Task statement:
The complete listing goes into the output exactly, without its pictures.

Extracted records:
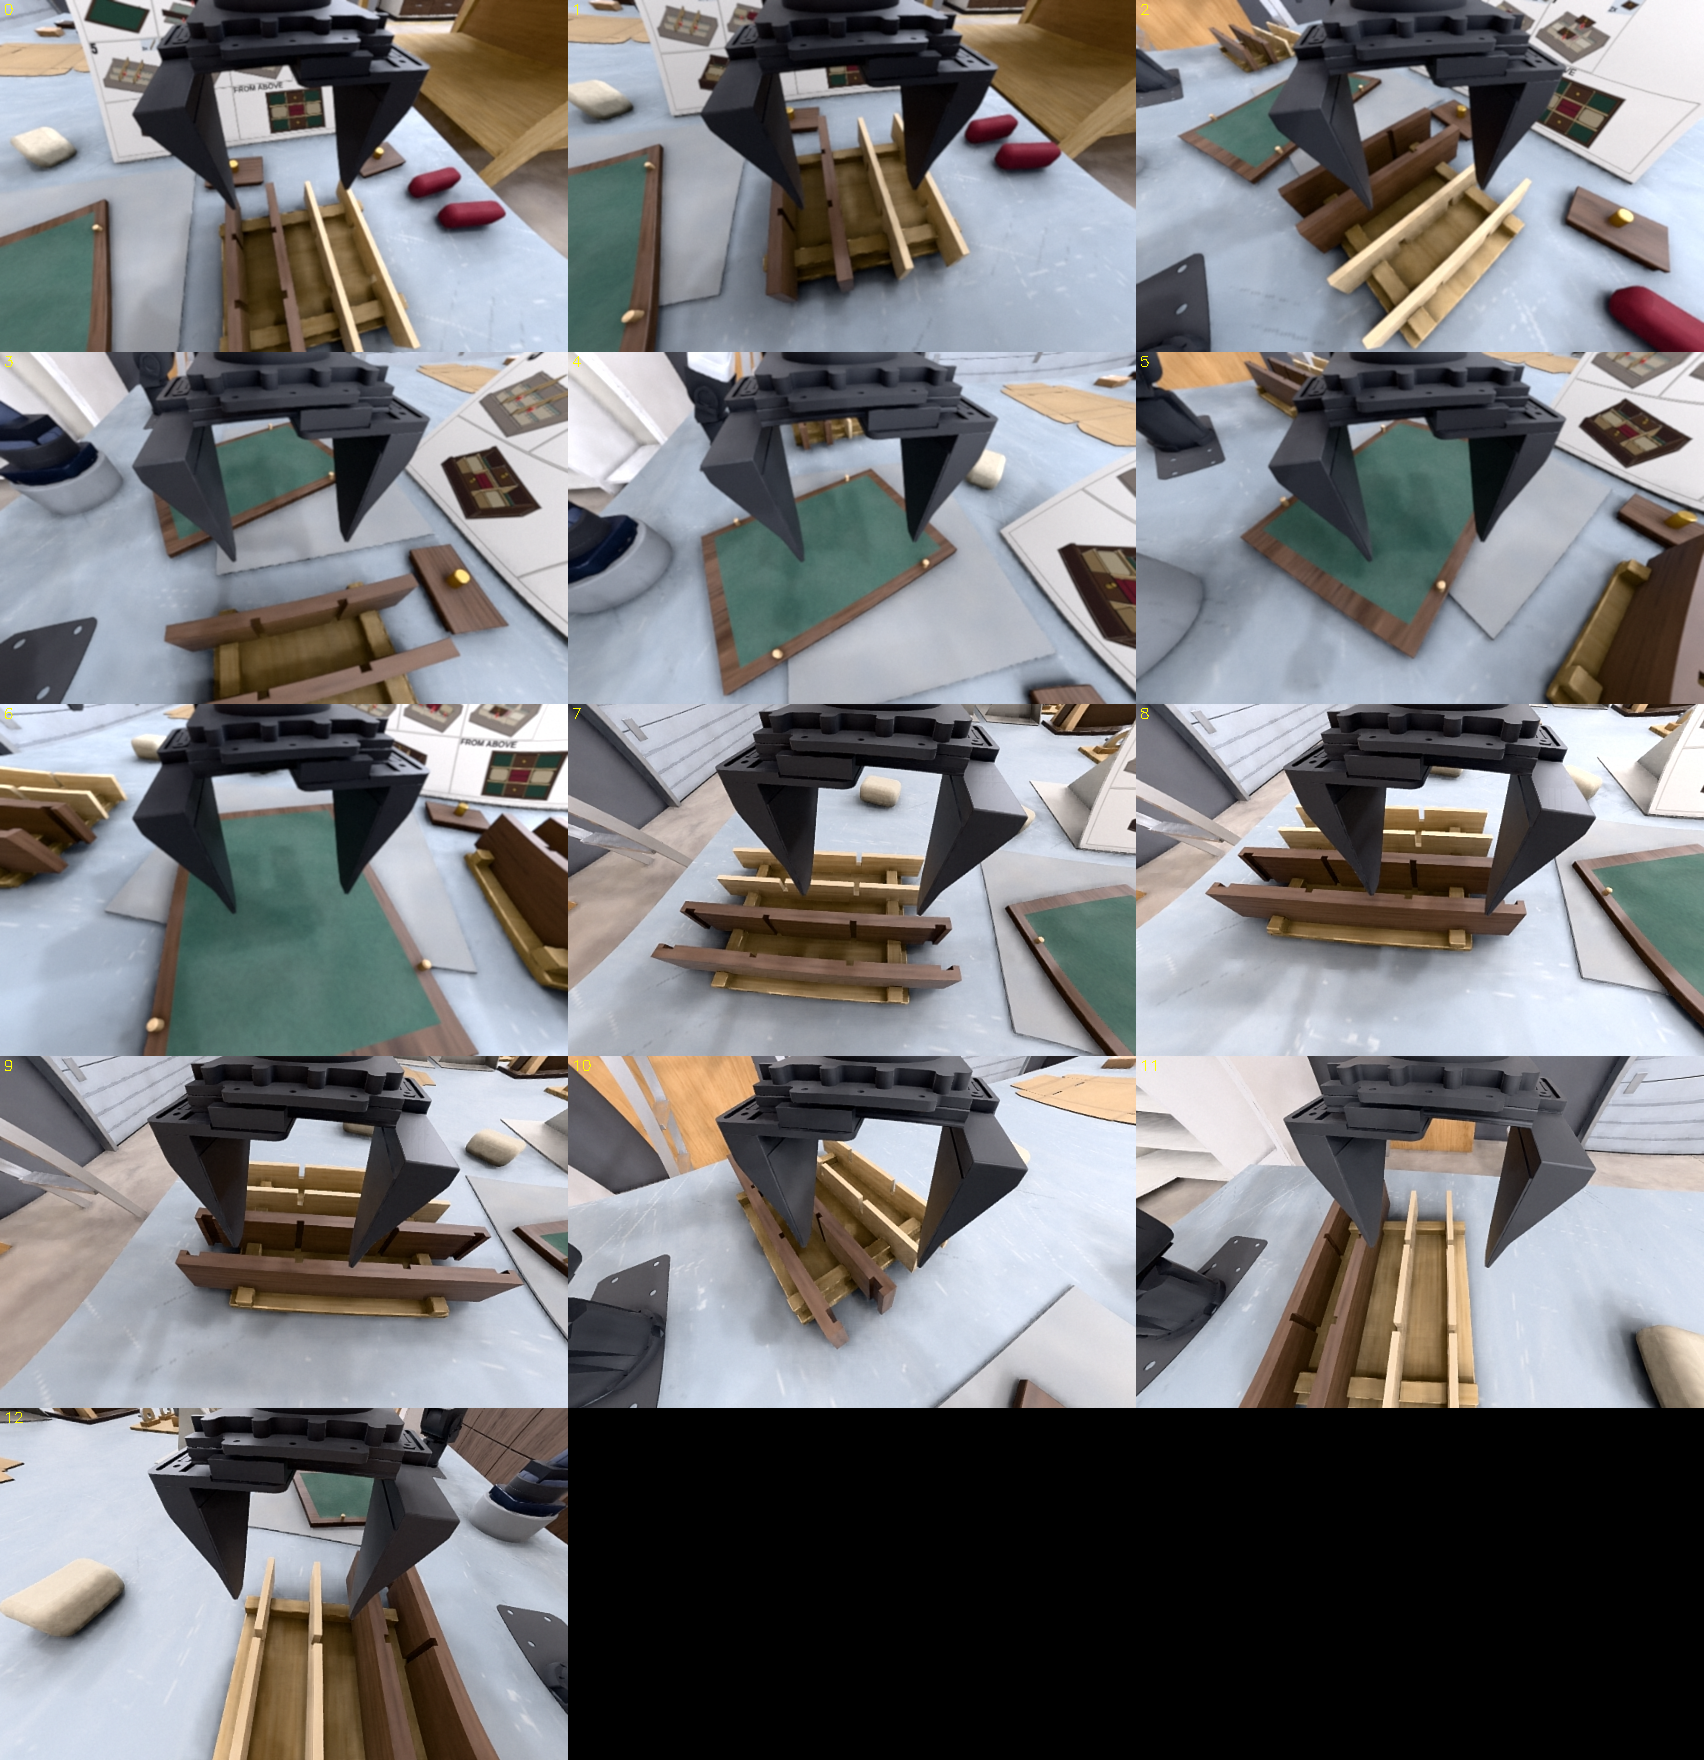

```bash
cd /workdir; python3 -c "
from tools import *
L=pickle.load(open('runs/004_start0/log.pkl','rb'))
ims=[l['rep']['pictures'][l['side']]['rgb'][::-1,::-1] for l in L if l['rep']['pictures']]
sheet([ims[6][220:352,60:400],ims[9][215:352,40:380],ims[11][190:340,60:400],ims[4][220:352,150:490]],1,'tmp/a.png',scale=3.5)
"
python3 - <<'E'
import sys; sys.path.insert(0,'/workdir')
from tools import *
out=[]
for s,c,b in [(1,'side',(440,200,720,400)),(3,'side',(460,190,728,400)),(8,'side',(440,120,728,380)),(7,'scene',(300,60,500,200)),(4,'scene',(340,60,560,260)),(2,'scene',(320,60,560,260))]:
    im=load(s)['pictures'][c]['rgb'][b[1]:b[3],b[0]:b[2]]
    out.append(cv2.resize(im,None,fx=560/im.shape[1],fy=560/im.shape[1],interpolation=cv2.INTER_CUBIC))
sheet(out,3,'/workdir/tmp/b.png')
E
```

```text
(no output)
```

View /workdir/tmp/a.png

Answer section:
```bash
cd /workdir; python3 -c "
from tools import *
L=pickle.load(open('runs/004_start0/log.pkl','rb'))
ims=[l['rep']['pictures'][l['side']]['rgb'][::-1,::-1] for l in L if l['rep']['pictures']]
sheet([ims[6][220:352,60:400],ims[9][215:352,40:380],ims[11][190:340,60:400],ims[4][220:352,150:490]],1,'tmp/a.png',scale=3.5)
"
python3 - <<'E'
import sys; sys.path.insert(0,'/workdir')
from tools import *
out=[]
for s,c,b in [(1,'side',(440,200,720,400)),(3,'side',(460,190,728,400)),(8,'side',(440,120,728,380)),(7,'scene',(300,60,500,200)),(4,'scene',(340,60,560,260)),(2,'scene',(320,60,560,260))]:
    im=load(s)['pictures'][c]['rgb'][b[1]:b[3],b[0]:b[2]]
    out.append(cv2.resize(im,None,fx=560/im.shape[1],fy=560/im.shape[1],interpolation=cv2.INTER_CUBIC))
sheet(out,3,'/workdir/tmp/b.png')
E
```

```text
(no output)
```

View /workdir/tmp/a.png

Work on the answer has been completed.